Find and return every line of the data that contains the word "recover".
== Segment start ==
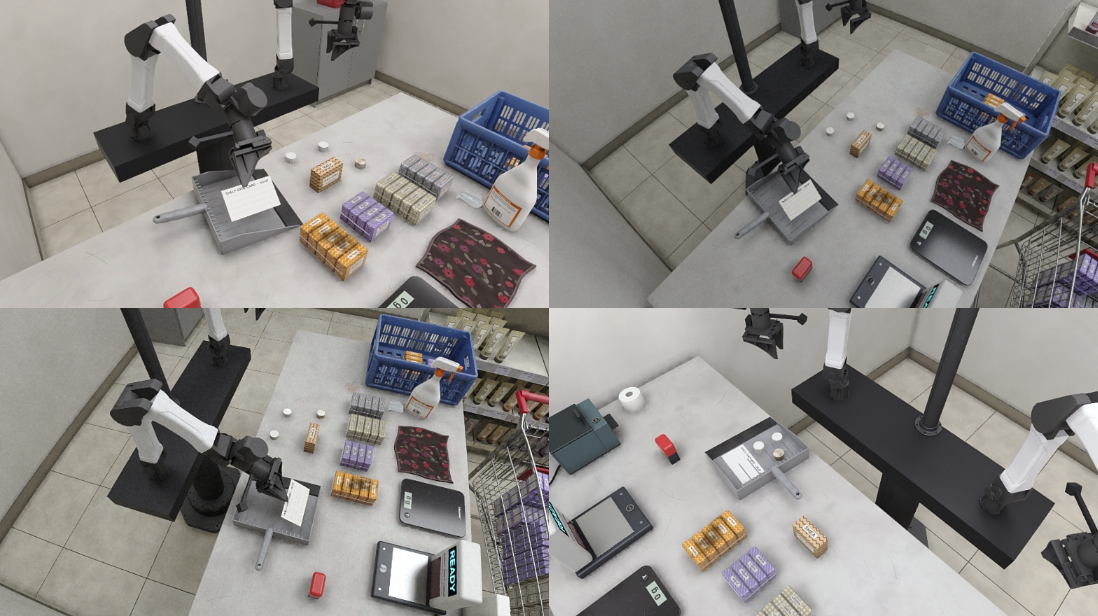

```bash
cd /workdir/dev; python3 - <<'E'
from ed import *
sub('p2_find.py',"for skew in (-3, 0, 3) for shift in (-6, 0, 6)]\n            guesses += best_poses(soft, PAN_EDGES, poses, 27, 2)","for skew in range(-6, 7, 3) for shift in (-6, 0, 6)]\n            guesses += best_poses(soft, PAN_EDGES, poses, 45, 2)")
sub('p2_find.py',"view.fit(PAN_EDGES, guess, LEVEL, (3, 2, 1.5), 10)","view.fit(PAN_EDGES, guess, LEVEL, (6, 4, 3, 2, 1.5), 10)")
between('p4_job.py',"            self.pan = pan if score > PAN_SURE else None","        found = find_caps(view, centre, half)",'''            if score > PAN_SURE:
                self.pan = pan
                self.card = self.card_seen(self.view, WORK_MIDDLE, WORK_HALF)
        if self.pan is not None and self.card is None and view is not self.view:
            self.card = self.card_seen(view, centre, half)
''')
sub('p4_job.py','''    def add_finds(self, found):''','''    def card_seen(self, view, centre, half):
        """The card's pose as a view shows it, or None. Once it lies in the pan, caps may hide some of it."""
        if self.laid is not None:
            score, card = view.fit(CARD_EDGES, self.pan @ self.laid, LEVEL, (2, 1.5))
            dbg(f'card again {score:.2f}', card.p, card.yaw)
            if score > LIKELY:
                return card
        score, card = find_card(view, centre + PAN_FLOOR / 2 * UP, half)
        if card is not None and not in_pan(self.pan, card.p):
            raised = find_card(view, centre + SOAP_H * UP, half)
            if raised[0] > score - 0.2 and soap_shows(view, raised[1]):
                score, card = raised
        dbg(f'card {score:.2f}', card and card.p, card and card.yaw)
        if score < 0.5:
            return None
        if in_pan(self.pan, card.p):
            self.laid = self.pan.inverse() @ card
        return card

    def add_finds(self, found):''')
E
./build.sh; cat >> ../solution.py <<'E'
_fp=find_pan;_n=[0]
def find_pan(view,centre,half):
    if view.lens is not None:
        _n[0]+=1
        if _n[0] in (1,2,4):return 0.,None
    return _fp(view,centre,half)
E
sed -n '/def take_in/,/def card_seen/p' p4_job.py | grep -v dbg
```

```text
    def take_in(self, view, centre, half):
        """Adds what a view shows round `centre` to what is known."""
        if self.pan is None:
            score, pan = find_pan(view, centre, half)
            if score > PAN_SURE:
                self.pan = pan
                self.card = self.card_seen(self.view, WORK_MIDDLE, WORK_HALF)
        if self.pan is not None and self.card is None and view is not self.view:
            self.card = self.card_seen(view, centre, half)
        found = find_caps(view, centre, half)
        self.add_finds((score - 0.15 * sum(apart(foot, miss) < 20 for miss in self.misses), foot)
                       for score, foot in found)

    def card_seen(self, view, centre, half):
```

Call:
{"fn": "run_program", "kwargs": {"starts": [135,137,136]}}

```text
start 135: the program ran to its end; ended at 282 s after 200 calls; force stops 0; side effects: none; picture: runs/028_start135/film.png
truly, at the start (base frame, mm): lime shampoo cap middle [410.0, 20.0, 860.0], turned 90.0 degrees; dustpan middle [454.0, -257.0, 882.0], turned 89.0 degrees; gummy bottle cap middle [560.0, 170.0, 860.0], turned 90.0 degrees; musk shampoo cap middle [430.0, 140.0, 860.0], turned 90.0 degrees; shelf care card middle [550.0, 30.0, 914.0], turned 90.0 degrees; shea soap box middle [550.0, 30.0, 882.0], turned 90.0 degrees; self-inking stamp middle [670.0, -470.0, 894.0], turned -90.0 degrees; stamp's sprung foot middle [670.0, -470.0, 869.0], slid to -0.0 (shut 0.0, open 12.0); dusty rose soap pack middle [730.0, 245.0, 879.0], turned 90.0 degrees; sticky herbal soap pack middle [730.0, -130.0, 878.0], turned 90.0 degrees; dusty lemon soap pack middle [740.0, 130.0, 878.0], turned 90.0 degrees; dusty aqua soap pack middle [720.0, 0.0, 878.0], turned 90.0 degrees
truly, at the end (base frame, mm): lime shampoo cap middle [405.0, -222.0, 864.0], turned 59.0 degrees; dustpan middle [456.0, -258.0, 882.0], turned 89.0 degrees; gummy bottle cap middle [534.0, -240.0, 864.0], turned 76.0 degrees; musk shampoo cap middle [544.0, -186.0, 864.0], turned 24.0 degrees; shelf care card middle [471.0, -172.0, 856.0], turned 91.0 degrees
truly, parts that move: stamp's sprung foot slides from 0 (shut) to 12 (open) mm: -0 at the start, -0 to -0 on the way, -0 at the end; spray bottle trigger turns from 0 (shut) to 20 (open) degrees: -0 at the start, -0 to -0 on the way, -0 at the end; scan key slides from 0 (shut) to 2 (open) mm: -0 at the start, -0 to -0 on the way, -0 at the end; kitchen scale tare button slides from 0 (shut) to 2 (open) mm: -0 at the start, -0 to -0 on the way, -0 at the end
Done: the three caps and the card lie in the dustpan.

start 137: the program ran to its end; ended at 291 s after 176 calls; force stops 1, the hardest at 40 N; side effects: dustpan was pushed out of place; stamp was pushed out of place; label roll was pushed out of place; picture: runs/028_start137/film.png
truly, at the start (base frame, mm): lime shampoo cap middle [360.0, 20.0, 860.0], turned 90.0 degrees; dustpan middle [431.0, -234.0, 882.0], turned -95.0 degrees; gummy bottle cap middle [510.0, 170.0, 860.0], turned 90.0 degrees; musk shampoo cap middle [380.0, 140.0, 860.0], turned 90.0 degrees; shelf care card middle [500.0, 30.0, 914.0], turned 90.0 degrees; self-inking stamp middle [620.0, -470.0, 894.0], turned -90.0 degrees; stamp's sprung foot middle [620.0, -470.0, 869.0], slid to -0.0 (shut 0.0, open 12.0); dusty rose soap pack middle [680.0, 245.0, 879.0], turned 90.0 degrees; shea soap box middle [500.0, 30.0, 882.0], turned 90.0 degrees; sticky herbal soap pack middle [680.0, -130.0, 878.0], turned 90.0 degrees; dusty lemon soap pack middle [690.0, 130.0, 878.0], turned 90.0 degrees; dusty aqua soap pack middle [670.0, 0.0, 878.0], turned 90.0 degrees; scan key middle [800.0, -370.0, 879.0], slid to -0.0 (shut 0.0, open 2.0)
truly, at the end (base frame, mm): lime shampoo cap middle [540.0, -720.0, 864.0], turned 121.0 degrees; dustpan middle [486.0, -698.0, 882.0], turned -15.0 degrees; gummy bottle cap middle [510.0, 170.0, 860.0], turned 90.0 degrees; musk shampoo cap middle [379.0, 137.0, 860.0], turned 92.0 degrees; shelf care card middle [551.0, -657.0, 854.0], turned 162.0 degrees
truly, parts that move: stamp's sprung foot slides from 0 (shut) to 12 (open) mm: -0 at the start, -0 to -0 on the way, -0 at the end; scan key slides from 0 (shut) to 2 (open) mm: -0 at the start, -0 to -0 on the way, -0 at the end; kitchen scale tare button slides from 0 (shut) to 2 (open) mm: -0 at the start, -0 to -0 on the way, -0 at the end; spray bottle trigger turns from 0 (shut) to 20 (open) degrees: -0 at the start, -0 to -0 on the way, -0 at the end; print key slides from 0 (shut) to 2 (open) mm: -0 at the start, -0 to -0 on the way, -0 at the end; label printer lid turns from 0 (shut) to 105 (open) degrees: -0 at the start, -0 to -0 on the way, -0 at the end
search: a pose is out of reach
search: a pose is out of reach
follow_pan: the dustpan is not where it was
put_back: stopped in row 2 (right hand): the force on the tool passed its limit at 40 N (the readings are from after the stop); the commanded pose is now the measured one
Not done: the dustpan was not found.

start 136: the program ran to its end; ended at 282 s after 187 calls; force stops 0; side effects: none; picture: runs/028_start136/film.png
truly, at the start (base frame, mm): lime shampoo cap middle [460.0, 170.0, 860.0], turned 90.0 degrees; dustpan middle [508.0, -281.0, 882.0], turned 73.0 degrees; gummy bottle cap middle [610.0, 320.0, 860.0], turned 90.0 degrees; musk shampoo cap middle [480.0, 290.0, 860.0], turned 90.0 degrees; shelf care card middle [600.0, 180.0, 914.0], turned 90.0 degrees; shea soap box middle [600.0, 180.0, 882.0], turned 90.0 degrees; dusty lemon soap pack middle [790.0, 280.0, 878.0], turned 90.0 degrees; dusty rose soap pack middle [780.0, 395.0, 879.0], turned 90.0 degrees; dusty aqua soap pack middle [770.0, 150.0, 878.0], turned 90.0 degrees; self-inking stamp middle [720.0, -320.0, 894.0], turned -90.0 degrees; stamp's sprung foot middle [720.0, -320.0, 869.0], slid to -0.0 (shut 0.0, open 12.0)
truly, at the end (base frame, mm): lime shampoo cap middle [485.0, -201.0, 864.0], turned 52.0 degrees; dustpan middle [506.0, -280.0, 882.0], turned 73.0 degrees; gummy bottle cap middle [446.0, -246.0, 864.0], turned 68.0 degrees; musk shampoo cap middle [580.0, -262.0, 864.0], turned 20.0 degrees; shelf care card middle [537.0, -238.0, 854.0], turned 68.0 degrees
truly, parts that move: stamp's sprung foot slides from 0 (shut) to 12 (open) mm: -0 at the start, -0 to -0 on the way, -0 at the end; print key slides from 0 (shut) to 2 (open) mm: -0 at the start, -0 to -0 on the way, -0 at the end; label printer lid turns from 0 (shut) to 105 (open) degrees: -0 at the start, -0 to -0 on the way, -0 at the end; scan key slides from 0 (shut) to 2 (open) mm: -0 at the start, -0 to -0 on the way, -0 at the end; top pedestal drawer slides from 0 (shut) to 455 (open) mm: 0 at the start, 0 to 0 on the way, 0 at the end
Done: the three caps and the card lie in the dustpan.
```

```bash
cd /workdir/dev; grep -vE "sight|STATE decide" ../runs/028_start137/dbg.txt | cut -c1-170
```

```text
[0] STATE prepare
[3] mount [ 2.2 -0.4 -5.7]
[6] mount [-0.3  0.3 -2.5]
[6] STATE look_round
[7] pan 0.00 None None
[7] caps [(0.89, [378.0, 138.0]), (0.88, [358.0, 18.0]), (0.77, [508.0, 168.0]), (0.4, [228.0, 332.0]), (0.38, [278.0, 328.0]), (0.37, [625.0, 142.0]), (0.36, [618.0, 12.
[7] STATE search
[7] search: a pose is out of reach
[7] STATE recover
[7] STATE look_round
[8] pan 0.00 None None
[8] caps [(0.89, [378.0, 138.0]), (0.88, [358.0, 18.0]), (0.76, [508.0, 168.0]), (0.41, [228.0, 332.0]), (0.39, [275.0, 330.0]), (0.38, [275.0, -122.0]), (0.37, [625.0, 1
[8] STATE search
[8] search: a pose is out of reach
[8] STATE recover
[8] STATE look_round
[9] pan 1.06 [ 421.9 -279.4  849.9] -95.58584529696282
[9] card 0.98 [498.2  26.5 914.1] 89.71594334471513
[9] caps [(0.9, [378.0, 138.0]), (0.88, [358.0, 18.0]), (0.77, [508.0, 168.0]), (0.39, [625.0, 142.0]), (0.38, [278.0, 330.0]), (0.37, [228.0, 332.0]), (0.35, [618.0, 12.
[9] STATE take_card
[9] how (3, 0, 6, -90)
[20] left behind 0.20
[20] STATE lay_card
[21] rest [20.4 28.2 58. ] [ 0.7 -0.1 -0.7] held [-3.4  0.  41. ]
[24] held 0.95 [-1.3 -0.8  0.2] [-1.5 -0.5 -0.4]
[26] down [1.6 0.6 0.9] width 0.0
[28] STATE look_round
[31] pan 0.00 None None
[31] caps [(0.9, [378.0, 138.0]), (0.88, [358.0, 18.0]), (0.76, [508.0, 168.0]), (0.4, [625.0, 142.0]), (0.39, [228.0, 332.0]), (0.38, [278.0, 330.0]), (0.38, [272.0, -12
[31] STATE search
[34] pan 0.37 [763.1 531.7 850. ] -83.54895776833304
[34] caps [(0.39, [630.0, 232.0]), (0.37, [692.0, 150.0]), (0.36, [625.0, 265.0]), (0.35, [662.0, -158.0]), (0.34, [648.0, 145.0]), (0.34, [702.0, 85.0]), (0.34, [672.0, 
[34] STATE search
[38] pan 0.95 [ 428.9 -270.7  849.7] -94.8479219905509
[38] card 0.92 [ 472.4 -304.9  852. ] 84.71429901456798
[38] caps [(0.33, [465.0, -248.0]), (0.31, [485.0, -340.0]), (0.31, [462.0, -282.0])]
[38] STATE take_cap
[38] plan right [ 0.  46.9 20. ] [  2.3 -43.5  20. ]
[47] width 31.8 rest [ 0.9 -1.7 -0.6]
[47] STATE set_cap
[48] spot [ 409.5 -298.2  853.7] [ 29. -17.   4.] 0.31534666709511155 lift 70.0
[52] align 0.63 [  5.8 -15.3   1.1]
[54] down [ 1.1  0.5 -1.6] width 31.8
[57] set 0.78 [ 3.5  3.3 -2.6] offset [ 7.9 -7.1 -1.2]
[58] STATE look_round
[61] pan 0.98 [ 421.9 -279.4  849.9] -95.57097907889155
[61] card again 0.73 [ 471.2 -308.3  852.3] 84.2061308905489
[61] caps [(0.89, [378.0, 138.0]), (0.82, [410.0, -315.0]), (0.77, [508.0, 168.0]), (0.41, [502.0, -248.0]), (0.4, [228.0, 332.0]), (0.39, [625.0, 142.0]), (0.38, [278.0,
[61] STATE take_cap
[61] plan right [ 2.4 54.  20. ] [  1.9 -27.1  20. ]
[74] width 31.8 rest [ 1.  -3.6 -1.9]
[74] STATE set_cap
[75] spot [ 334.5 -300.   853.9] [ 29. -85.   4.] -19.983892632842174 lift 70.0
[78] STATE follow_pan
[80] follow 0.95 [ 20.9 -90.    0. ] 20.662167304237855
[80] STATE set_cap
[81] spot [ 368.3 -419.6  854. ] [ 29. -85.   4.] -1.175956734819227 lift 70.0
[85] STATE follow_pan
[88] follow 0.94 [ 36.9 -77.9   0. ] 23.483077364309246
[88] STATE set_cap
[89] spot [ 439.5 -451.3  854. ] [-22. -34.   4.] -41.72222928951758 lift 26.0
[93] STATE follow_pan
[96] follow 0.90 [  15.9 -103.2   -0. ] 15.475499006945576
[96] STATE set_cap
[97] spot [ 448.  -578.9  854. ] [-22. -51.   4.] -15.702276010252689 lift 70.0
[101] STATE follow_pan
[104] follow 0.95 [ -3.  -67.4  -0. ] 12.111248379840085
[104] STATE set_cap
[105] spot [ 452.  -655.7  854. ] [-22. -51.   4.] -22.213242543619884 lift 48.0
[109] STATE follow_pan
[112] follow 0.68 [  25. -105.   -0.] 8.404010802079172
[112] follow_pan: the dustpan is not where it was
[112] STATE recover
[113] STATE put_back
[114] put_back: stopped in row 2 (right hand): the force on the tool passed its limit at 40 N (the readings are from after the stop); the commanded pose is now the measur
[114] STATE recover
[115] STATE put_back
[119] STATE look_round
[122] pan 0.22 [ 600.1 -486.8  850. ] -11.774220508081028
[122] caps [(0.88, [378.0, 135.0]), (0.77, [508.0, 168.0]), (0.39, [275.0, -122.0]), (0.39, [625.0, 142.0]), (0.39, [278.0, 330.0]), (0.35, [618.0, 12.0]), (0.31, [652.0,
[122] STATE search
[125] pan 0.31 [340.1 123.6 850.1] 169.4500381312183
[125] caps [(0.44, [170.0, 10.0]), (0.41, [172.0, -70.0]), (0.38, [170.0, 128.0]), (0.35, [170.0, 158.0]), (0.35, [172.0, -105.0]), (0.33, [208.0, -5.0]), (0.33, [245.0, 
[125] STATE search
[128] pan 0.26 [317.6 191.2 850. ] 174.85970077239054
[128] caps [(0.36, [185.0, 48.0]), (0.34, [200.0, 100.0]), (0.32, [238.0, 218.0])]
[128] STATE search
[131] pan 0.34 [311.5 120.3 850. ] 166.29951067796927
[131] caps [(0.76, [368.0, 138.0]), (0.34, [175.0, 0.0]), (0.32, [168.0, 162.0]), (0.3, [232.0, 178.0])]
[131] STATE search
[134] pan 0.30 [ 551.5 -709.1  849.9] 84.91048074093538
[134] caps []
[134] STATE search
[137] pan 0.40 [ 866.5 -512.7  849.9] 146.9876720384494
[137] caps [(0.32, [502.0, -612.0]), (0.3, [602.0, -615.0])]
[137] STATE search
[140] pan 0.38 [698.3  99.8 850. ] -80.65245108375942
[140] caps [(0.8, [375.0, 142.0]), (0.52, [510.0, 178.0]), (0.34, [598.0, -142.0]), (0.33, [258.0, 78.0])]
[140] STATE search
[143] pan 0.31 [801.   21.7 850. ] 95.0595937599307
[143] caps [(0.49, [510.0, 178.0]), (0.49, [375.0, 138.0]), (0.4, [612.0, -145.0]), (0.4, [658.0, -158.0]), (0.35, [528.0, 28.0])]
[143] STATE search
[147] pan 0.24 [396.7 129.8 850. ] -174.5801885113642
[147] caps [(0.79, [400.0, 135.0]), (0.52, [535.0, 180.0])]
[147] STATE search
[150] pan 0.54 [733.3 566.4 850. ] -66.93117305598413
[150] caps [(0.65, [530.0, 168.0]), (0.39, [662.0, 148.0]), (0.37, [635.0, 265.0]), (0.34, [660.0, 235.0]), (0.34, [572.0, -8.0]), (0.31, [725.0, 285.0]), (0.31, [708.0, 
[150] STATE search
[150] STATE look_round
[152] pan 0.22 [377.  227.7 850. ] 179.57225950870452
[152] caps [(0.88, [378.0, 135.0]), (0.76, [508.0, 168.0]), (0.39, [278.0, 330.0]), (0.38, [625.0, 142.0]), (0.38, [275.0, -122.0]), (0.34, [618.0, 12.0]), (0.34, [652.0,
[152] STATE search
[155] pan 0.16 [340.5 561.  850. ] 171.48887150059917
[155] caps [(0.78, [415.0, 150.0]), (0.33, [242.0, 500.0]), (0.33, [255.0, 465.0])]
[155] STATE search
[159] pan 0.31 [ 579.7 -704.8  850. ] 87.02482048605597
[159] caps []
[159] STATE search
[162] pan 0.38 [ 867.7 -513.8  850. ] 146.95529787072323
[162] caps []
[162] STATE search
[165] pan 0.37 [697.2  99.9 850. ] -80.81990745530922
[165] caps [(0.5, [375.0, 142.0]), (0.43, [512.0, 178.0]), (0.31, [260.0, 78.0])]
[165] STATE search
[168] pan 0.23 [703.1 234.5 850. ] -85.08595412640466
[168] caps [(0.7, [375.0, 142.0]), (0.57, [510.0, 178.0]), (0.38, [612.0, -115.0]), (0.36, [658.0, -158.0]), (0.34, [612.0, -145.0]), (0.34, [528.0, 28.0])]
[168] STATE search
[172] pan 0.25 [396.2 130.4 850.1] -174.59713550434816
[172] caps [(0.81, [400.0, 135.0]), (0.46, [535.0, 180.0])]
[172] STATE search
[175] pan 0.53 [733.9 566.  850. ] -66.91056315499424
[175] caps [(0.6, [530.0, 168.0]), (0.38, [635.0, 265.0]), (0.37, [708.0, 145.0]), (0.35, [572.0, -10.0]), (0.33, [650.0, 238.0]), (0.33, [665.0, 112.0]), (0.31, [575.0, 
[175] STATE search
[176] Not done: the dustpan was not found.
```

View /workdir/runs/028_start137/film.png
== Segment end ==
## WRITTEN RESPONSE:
[7] STATE recover
[8] STATE recover
[112] STATE recover
[114] STATE recover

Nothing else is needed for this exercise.